DOCSIS 3.1 interoperability milestone clears path towards DOCSIS 4.0 deployments
June 12, 2026 11.15 Europe/London By Julian Clover


CableLabs has announced a significant milestone in the industry’s transition towards DOCSIS 4.0, with cable modem devices from six manufacturers achieving DOCSIS 3.1 Verified for Interoperability (VFI) status.

Devices from GemTek, Hitron, MaxLinear, Sagemcom, Sercomm and Ubee have successfully completed interoperability testing through the CableLabs DOCSIS Certification programme. The certified devices include products based on chipsets from both Broadcom and MaxLinear.

CableLabs said the achievement represents an important early step in the DOCSIS 4.0 certification process, validating that devices can operate reliably within multi-vendor DOCSIS 3.1 network environments before progressing to more advanced DOCSIS 4.0 testing.

DOCSIS 3.1 VFI status serves as a prerequisite for full DOCSIS 4.0 certification, providing operators with confidence that equipment from different vendors can interoperate successfully in deployed networks.

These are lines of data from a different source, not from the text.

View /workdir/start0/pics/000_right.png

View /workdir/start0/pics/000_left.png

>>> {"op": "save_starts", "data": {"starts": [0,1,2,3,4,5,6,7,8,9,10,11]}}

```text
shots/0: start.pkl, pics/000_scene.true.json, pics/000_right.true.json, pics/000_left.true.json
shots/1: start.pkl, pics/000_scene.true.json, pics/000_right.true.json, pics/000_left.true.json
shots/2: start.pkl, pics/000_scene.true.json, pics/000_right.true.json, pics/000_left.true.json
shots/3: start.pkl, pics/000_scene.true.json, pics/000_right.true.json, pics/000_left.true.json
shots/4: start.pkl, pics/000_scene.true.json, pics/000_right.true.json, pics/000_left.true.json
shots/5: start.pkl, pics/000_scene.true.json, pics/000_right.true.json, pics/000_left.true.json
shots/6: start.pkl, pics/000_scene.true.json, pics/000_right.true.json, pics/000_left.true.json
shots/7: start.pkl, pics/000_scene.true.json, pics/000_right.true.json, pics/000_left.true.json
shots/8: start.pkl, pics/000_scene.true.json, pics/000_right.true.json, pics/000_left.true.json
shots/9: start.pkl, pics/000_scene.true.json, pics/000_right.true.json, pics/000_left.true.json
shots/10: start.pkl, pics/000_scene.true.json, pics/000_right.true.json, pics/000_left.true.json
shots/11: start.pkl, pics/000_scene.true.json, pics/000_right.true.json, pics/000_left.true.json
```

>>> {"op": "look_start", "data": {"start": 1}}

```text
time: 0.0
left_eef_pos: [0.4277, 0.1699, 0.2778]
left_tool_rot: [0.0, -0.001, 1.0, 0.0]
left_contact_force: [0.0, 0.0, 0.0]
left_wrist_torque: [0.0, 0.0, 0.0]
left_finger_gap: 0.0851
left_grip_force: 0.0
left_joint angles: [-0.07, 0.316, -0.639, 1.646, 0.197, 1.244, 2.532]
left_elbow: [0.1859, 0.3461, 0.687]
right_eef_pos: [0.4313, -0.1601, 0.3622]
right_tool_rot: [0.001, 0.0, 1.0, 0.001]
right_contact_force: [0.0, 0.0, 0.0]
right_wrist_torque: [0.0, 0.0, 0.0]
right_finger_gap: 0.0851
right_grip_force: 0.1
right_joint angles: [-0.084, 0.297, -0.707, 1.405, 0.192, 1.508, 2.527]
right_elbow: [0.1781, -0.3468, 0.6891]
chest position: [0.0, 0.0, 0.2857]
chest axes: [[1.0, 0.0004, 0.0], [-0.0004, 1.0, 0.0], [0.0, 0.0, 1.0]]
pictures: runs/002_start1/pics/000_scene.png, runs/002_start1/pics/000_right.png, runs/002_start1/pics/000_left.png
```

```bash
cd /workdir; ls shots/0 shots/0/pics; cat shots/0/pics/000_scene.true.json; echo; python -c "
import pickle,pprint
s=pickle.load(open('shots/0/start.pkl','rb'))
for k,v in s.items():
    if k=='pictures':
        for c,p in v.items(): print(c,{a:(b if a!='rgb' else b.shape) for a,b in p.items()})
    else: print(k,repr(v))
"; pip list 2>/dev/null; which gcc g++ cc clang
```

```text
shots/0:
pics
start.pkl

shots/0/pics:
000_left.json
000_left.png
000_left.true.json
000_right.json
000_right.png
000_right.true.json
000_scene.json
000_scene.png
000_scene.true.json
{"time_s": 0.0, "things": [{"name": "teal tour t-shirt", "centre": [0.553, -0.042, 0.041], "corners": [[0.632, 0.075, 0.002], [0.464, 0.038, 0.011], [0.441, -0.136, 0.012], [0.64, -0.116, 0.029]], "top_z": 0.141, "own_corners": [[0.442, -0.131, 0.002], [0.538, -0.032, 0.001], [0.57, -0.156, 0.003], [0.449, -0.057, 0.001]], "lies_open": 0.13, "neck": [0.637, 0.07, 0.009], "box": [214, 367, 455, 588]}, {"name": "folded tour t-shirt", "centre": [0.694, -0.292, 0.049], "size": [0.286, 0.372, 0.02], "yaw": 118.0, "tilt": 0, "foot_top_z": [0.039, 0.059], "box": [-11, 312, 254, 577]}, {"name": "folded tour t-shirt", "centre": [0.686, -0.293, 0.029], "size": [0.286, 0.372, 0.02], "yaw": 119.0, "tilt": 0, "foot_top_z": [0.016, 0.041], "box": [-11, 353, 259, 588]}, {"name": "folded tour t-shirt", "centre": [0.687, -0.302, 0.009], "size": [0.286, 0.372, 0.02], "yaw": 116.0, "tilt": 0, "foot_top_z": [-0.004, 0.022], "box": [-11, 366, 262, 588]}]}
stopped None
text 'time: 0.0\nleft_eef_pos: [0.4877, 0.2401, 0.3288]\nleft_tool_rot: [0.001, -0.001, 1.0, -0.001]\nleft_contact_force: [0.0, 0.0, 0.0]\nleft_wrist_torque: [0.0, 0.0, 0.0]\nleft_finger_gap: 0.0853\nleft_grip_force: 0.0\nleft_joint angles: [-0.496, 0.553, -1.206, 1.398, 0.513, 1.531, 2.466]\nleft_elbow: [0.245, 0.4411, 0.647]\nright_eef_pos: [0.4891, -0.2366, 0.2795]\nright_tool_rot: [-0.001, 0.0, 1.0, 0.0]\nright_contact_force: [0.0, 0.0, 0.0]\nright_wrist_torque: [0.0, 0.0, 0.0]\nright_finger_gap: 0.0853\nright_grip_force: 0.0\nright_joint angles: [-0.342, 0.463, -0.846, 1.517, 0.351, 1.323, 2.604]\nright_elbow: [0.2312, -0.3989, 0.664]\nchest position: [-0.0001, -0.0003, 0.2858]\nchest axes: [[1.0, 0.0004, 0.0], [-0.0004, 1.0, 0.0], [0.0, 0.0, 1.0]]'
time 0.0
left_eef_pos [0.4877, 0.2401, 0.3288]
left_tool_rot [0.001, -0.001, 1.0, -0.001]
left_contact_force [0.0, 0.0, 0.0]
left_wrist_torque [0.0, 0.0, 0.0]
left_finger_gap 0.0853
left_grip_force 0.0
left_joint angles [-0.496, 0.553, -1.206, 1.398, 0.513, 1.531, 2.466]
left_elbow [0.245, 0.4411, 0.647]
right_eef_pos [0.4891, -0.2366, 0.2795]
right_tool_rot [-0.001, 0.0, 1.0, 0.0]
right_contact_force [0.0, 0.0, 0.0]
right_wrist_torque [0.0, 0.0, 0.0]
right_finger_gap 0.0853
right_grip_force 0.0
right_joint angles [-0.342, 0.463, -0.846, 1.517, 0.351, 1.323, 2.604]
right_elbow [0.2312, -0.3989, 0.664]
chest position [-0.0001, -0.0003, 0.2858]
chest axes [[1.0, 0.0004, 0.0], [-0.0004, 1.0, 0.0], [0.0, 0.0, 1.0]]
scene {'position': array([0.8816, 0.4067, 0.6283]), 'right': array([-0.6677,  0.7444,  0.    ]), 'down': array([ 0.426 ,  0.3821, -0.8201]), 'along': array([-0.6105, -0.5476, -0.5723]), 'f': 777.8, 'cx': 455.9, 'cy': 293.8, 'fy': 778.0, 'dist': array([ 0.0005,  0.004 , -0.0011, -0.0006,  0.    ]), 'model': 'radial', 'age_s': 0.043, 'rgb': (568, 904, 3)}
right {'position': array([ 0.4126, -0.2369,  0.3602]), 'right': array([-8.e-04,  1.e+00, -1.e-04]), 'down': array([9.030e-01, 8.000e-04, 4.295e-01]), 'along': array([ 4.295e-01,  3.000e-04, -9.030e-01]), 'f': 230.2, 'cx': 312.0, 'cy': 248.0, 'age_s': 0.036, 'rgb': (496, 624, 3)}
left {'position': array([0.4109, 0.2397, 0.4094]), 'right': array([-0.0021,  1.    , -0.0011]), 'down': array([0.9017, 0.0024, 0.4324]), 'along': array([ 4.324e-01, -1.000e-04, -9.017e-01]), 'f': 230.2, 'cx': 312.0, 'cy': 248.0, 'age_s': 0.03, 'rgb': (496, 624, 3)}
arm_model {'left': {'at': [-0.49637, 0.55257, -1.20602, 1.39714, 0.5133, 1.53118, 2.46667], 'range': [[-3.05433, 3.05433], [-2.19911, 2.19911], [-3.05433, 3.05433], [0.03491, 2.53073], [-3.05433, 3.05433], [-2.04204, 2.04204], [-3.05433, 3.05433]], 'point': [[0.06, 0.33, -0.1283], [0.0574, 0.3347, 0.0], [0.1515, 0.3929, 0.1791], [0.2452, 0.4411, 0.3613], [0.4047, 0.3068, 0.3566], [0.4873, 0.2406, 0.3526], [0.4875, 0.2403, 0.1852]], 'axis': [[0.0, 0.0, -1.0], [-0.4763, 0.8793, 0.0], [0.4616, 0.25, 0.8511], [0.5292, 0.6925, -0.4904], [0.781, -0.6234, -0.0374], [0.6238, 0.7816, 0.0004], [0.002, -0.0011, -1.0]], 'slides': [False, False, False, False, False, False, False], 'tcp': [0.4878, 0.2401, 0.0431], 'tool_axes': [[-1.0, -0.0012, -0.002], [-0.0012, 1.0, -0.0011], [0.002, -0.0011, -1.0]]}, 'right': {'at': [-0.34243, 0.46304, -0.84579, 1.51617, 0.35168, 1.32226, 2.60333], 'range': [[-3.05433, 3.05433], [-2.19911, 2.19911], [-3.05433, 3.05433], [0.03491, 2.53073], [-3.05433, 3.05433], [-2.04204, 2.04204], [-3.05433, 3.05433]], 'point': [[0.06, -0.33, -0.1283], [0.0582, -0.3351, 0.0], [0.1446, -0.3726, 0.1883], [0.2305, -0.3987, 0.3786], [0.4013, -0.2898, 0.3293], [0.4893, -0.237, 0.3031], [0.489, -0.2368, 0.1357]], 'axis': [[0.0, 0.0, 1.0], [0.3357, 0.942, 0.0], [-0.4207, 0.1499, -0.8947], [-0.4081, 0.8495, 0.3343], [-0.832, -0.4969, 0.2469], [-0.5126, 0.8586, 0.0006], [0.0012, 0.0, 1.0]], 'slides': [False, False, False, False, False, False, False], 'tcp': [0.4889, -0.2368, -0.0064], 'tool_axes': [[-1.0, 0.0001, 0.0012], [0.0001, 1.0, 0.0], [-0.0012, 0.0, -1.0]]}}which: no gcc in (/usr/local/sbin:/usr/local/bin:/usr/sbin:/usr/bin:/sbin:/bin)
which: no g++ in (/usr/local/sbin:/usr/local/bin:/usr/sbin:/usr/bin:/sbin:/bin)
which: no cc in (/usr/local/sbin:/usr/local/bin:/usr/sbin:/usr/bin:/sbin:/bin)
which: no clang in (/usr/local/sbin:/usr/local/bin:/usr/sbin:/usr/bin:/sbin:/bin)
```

The milestone covers devices supporting both Frequency Division Duplex (FDD) and Full Duplex (FDX) variants of DOCSIS 4.0, creating a common foundation for future deployments regardless of the upgrade path chosen by operators.

CableLabs said interoperability testing is designed to reduce deployment complexity and ensure standards-based operation across equipment from multiple suppliers. The organisation provides a neutral validation environment where manufacturers can test products against a range of implementations before commercial deployment.

The certification programme forms part of CableLabs’ wider network evolution strategy, which aims to support the cable industry’s move towards higher-capacity and more flexible broadband networks.

While the VFI milestone validates interoperability within existing DOCSIS 3.1 environments, devices will now progress through additional testing phases as part of the full DOCSIS 4.0 certification programme.

DOCSIS 4.0 is expected to enable multi-gigabit broadband services through a combination of higher network capacity, improved upstream performance and enhanced spectral efficiency, supporting the next generation of broadband applications and services.